Table 8 ANOVA result for surface roughness of Al6082 alloy.
| Source | DOF | Sum of square | Mean of square | F-Value | P-Value | %Contribution |
| Spindle speed | 2 | 5.9607 | 2.9803 | 3.13 | 0.242 | 60.20 |
| Feed rate | 2 | 0.6025 | 0.3012 | 0.32 | 0.760 | 6.08 |
| DOC | 2 | 1.4341 | 0.7170 | 0.75 | 0.570 | 14.48 |
| Error | 2 | 1.9031 | 0.9516 | - | - | 19.22 |
| Total | 8 | 9.9003 | - | - | - | - |
Figure 6 shows the variation of surface roughness corresponding to the input parameters, surface roughness is maximum at 710 rpm spindle speed and minimum at 250 rpm speed. Table 9 and Table 10 show the response table of the mean for radial vibration and surface roughness.
Table 9 Response table for means of radial vibration.
| Level | Spindle speed(rpm) |
Feed rate (mm/min) |
Depth of cut (mm) |
| 1 | 0.03833 | 0.06133 | 0.05233 |
| 2 | 0.06200 | 0.05500 | 0.07300 |
| 3 | 0.08200 | 0.06600 | 0.05700 |
| Delta | 0.04367 | 0.01100 | 0.02067 |
| Rank | 1 | 3 | 2 |
Table 10 Response table for means of surface roughness.
| Level | Spindle speed (rpm) |
Feed rate (mm/min) |
Depth of cut (mm) |
| 1 | 3.287 | 2.270 | 1.657 |
| 2 | 1.697 | 2.383 | 2.147 |
| 3 | 1.453 | 1.783 | 2.633 |
| Delta | 1.833 | 0.600 | 0.977 |
| Rank | 1 | 3 | 2 |
Optimal parameters are performed with the help of signal- to-noise ratio by using smaller is better characteristic condition in Minitab-18 software. Figures 7, 8, 9 and 10 show the main effective plot for the S/N ratio corresponding to the tangential, axial, and radialvibrations and the surface roughness from the main effect plot arrows shows the optimal parameter for the corresponding respected output parameter. Tables 11, 12, 13 and 14 show the response table of signal-to-noise ratio for the tangential, axial vibration and radial vibrations and the surface roughness.
Table 11 Response table for signal-to-noise ratios for tangential vibration.
| Level | Spindle speed (rpm) |
Feed rate (mm/min) |
Depth of cut (mm) |
| 1 | 13.26 | 14.35 | 11.57 |
| 2 | 12.96 | 13.39 | 13.29 |
| 3 | 12.48 | 10.96 | 13.83 |
| Delta | 0.78 | 3.40 | 2.26 |
| Rank | 3 | 1 | 2 |
Table 12 Response table for signal-to noise ratios for axial vibration.
| Level | Spindle speed (rpm) |
Feed rate (mm/min) |
Depth of cut (mm) |
| 1 | 11.667 | 11.357 | 9.543 |
| 2 | 10.103 | 7.823 | 10.489 |
| 3 | 8.178 | 10.768 | 9.916 |
| Delta | 3.490 | 3.534 | 0.946 |
| Rank | 2 | 1 | 3 |
Table 13 Response table for signal-to-noise ratios for radial vibration.

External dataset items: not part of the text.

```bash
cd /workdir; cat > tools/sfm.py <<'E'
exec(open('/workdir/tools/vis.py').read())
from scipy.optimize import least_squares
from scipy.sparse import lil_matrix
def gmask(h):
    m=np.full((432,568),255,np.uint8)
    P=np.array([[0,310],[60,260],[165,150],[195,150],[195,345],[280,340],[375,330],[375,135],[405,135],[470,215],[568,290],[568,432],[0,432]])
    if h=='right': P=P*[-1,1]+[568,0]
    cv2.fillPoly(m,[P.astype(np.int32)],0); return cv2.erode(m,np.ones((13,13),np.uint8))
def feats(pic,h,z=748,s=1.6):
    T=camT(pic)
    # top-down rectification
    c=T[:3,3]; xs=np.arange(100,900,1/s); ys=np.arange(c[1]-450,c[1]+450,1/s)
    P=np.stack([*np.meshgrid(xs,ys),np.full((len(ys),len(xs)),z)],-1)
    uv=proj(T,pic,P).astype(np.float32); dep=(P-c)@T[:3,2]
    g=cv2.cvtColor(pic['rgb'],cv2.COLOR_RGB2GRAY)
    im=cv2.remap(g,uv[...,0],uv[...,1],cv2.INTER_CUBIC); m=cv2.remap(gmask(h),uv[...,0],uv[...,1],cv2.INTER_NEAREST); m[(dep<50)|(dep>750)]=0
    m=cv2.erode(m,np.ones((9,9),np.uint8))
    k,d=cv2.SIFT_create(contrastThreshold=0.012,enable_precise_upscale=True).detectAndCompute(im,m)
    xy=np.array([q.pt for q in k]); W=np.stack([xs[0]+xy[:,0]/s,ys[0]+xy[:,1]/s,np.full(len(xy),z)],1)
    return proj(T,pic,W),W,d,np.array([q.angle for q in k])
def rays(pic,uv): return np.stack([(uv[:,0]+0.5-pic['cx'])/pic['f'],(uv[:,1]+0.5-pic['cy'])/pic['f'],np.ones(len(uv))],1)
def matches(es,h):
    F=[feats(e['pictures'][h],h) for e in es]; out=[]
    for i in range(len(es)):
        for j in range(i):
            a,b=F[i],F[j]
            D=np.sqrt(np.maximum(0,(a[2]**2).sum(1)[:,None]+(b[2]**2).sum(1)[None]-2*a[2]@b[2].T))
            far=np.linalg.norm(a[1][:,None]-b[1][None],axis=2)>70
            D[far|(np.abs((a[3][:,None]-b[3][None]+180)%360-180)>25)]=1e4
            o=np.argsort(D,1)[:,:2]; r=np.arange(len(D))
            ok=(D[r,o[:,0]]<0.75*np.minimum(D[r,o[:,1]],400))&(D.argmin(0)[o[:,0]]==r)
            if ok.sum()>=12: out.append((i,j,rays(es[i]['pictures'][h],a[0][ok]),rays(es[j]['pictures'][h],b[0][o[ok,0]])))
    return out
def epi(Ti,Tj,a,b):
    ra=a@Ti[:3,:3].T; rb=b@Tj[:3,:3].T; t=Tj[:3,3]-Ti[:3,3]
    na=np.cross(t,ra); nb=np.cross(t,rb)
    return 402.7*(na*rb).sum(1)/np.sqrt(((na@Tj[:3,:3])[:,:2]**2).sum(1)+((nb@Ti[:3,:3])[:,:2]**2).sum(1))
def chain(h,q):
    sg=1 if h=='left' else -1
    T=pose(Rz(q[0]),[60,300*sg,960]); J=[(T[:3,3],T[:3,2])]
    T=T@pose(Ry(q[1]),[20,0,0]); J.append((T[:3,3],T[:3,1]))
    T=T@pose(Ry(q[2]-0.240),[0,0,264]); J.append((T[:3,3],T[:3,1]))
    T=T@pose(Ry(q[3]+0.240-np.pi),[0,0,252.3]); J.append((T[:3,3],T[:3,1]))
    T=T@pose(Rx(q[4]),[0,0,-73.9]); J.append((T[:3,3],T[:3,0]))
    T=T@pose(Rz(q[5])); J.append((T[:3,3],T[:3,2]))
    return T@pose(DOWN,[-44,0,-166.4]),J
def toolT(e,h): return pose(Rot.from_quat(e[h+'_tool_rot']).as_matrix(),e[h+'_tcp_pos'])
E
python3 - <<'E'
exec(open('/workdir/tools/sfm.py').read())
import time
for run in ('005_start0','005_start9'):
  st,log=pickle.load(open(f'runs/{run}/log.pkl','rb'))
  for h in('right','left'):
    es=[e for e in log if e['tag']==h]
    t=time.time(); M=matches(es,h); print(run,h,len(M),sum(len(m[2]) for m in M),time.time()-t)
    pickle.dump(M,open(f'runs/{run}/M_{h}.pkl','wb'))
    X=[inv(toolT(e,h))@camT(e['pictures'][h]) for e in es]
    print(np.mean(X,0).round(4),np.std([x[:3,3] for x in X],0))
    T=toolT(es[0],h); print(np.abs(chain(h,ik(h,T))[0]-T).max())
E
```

| Level | Spindle speed (rpm) |
Feed rate (mm/min) |
Depth of cut (mm) |
| 1 | 28.33 | 24.62 | 25.84 |
| 2 | 24.23 | 25.41 | 23.44 |
| 3 | 21.92 | 24.44 | 25.19 |
| Delta | 6.41 | 0.96 | 2.40 |
| Rank | 1 | 3 | 2 |
4. Conclusions
The present study describes the influence of machining parameter in face milling operation of Al6082 alloy by considering machine tool vibration and surface roughness as response parameters. Experiments are performed by Taguchi L9 orthogonal array with combination of machining parameters, on conventional vertical milling machine using multiple carbide inserts cutting tool. The machine tool vibration and surface roughness were captured and recorded for each experimental trial. It is observed from the analysis that the tangential and axial vibration of the machine tool is significantly influenced by feed rate whereas radial vibration is by spindle speed. The other response parameter, surface roughness of the machined part is significantly influenced by spindle speed.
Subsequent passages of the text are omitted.